Black gold, Texas tea
Until recently, Rice said investors hung their hats on the relative safety of cyclical oil stocks, prompted by the sector's healthy dividend returns.
"You could always play the oil," he said.
The nation's largest oil companies are averaging 3 percent dividend yields, Rice said, double the overall S&P 500 average of about 1.5 percent.
According to him, Amoco (AN), Exxon (XON), Chevron (CHV), Mobile, Royal Dutch/Shell, Texaco (TX) and Arco (ARC) are collectively coughing up dividends of about $2.02 a share on earnings of $2.22 cents a share -- a 90 percent payout.
Some, like Amoco and Royal Dutch are rewarding investors with nearly 100 percent of their earnings, he said, while Arco pays out more than it earns.
That's been part of the allure -- reason enough for investors to stockpile their portfolios with the high-priced sector shares.
But oddly enough, it's those same dividends that may be undercutting the industry's long-term financial stability.
"This is like eating your seed corn, if you pay out more than you earn," Rice said.
Moreover, he said, corporate cutbacks and industry mergers are no longer giving these companies the competitive edge they once did.
"You have to look at the recent rash of mergers in the refining industry," Rice said. "They are not aggressive, but defensive moves to try and somehow form a larger position in the market. But when everyone does the same thing, the effects are soon competed away."
Cutting back
Mobile told investors Wednesday its spending levels will be lower next year than the $5.9 billion originally projected, due to lingering record low crude oil prices.
Mobil Chief Financial Officer Eugene Renna said the company believes it is "prudent to take out some insurance against the possibility that depressed oil and chemical market conditions will continue for some time."
The news followed similar reports earlier this week from Texaco, Exxon, Chevron.
"To me that's the greatest indication that they think it's going to go on for a while," said S&P Equity Group analyst Norman Rosenberg.
On Monday, Texaco Inc.'s Chairman Peter Bijur also noted that capital spending for 1998 will be about 20 percent lower than projected earlier this year.
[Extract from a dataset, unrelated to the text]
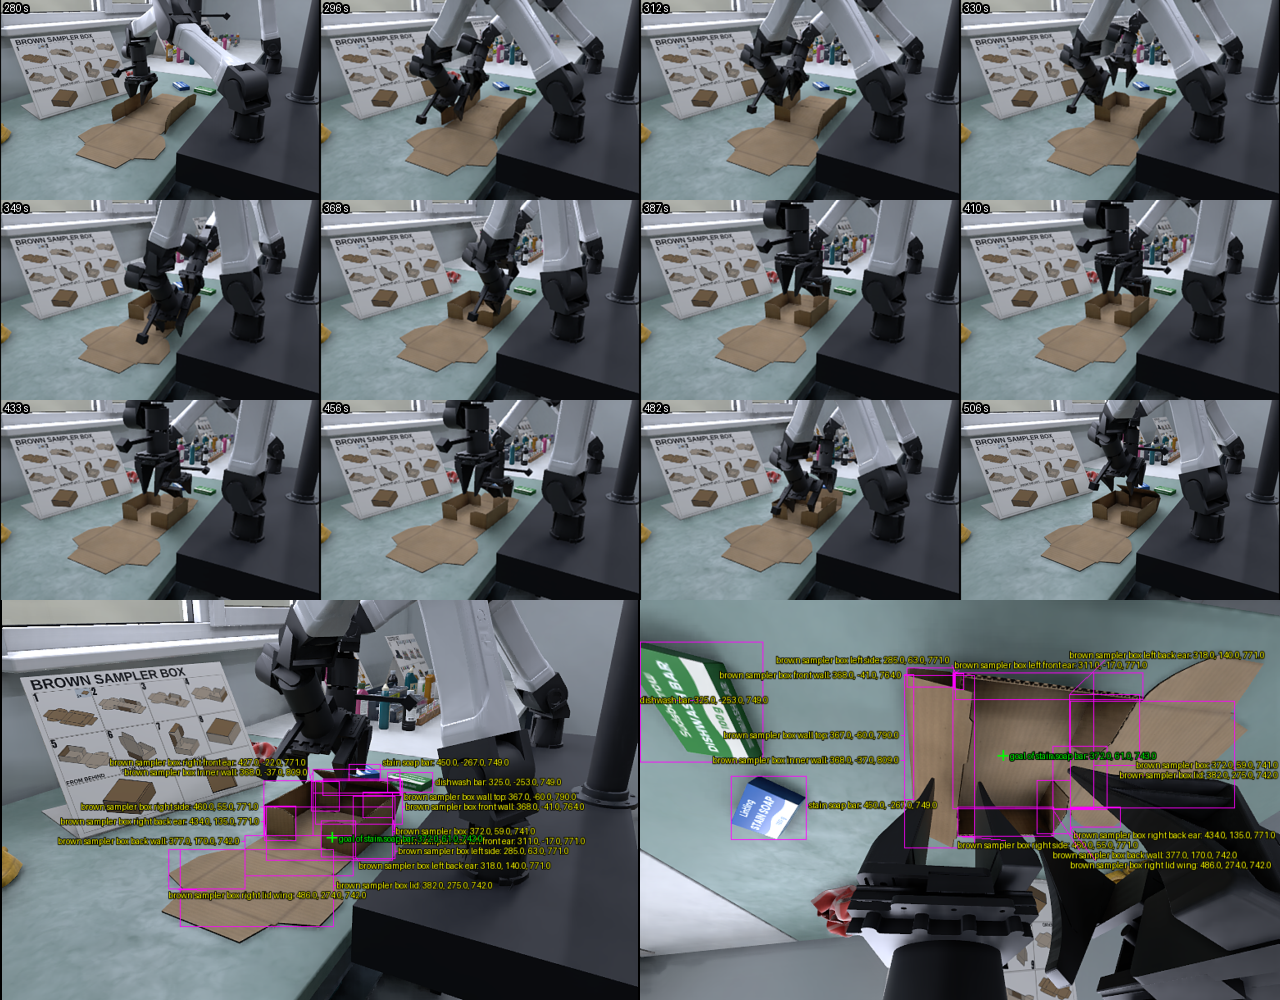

He said actual capital spending for 1998 should come in around $3.6 billion to $3.7 billion against the company's initial expectations of $4.6 billion. He declined to project actual capital spending in 1999, but said it would be less than the initial 1998 projection.
Bijur said later that Texaco will announce several money-savings efforts, but did not disclose details.
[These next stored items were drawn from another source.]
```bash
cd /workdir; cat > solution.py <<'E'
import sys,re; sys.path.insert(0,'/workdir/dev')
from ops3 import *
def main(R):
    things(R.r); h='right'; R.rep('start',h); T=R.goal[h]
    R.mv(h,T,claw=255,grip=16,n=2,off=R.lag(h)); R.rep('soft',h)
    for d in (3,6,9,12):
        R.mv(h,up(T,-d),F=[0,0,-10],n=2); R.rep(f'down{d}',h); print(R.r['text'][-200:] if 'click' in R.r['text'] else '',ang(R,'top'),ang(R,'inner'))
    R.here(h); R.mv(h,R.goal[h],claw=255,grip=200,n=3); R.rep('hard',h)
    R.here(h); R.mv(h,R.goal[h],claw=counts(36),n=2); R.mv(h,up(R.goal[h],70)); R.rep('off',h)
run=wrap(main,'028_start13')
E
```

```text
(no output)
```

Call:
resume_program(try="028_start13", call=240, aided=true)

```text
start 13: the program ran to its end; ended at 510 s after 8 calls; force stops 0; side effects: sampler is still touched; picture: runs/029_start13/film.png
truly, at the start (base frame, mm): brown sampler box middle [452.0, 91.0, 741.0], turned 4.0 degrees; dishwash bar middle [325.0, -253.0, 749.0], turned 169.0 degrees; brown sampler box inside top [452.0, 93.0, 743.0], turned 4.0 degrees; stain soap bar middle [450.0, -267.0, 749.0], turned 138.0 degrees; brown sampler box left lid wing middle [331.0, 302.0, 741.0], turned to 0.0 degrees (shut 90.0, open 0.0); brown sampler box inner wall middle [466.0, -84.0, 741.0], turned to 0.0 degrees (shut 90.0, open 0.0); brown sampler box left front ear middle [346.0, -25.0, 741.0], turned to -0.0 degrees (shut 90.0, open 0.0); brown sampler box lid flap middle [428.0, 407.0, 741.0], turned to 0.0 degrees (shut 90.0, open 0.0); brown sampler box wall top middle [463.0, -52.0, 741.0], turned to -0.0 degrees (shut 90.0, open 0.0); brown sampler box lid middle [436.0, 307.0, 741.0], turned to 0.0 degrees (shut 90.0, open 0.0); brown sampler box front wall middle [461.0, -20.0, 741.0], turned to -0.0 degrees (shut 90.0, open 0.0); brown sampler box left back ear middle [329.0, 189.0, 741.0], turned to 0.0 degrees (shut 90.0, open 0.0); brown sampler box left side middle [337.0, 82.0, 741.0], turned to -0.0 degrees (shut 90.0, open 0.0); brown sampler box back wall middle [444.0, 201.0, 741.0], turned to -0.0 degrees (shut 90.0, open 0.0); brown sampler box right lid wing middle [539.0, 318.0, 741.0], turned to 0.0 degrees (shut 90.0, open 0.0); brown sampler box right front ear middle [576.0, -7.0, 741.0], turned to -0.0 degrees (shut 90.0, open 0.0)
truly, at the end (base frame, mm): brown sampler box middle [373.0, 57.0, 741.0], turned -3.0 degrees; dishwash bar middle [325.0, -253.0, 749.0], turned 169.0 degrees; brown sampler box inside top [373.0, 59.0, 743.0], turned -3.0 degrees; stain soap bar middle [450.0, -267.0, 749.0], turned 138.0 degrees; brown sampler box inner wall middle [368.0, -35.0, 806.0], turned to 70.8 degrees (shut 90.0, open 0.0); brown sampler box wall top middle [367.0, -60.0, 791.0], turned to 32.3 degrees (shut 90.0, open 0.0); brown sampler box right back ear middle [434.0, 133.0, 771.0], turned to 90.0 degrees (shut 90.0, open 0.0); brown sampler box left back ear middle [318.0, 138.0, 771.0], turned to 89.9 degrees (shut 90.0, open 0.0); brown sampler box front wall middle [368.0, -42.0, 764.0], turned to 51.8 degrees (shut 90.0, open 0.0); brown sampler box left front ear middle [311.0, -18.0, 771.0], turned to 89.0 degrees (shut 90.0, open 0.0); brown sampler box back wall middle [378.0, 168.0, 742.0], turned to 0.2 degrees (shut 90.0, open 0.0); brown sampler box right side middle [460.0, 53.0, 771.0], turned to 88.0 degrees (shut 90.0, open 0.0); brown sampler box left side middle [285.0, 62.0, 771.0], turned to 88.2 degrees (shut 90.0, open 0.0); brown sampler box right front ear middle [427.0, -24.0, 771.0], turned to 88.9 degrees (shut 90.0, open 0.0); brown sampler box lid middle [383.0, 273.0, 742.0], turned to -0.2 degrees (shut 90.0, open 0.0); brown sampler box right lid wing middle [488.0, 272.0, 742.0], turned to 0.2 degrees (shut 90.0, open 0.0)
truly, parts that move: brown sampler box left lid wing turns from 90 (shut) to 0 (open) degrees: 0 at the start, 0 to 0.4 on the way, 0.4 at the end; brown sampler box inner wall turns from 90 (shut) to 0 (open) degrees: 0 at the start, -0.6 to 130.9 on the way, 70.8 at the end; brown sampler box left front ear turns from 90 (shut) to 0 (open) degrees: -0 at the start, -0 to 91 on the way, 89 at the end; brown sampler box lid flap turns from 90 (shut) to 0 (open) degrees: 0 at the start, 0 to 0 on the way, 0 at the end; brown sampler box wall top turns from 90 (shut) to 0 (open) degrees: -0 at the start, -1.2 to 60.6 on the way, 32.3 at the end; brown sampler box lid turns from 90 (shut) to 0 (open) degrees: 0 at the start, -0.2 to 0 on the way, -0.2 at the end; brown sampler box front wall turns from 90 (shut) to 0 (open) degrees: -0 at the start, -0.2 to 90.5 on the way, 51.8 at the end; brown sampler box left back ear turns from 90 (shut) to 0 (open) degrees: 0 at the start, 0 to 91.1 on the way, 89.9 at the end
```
Exxon, too, said its capital spending budget will be finalized in December, but already company chairman and chief executive Lee Raymond said he expects next year's spending to be down from 1998's $10.2 billion.
And Wednesday afternoon, Unocal Corp., a smaller, less international oil company, announced its capital expenditures would be 30 percent to 40 percent lower next year from 1998.
"Our challenge in the near term is to deliver earnings, maintain production and keep a manageable level of debt while funding key growth projects in a world of depressed commodity prices," said company Chairman and Chief Executive Roger C. Beach.
Credit Suisse First Boston analyst Jim Clark said spending reductions on exploration missions and other high-prices projects, and the inevitable layoffs that go with it, are a necessary evil in today's tough marketplace.
"There is overbuilding in this business," he said. "There is too much capital chasing too little demand. We expect to see capital spending reductions for the major oil companies of around 10 percent next year."
Asia
On Tuesday, however, a group of industry heavy hitters offered a glimmer of hope that the situation for the oil industry may be improving.
The executives said at a convention in San Francisco that the worst of Asia's economic woes could be over and a recovery could be under way by 2000.
Those following the industry believe oil prices and supply and demand ratios are at least six months away from recovery.
In the meantime, Clark said Wall Street can expect "big spending reductions and continued consolidation activity."